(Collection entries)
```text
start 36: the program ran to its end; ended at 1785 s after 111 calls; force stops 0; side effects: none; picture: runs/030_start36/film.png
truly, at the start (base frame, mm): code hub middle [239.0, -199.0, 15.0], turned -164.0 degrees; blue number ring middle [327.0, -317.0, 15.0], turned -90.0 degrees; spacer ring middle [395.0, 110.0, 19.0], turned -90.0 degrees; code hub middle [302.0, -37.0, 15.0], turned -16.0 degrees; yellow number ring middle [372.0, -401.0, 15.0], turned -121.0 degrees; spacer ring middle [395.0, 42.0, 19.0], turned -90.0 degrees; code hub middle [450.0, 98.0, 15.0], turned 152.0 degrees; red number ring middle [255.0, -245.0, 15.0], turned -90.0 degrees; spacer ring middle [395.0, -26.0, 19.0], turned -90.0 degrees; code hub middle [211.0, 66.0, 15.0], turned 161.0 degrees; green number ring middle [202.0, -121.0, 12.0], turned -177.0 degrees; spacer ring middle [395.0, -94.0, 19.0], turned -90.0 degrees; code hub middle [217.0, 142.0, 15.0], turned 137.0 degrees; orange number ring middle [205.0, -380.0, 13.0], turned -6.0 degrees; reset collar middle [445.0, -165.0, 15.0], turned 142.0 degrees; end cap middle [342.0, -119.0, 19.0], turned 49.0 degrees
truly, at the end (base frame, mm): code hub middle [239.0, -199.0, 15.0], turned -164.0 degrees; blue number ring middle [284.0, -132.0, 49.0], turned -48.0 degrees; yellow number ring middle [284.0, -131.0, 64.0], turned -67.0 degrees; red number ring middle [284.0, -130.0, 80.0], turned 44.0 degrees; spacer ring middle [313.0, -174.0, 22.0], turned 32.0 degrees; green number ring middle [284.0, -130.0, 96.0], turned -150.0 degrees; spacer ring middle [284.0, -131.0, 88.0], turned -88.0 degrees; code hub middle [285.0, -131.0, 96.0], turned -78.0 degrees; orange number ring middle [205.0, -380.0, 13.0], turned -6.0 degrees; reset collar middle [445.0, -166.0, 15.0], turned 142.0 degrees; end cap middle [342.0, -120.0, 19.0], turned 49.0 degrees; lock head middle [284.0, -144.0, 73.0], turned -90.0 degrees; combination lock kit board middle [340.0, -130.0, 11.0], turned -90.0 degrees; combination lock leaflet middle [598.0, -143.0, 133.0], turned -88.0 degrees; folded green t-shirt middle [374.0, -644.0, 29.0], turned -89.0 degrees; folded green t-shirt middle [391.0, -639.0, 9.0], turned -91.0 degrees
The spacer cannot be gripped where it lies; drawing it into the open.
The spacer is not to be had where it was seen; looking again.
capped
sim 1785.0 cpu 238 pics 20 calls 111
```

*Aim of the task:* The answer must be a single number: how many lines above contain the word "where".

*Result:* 2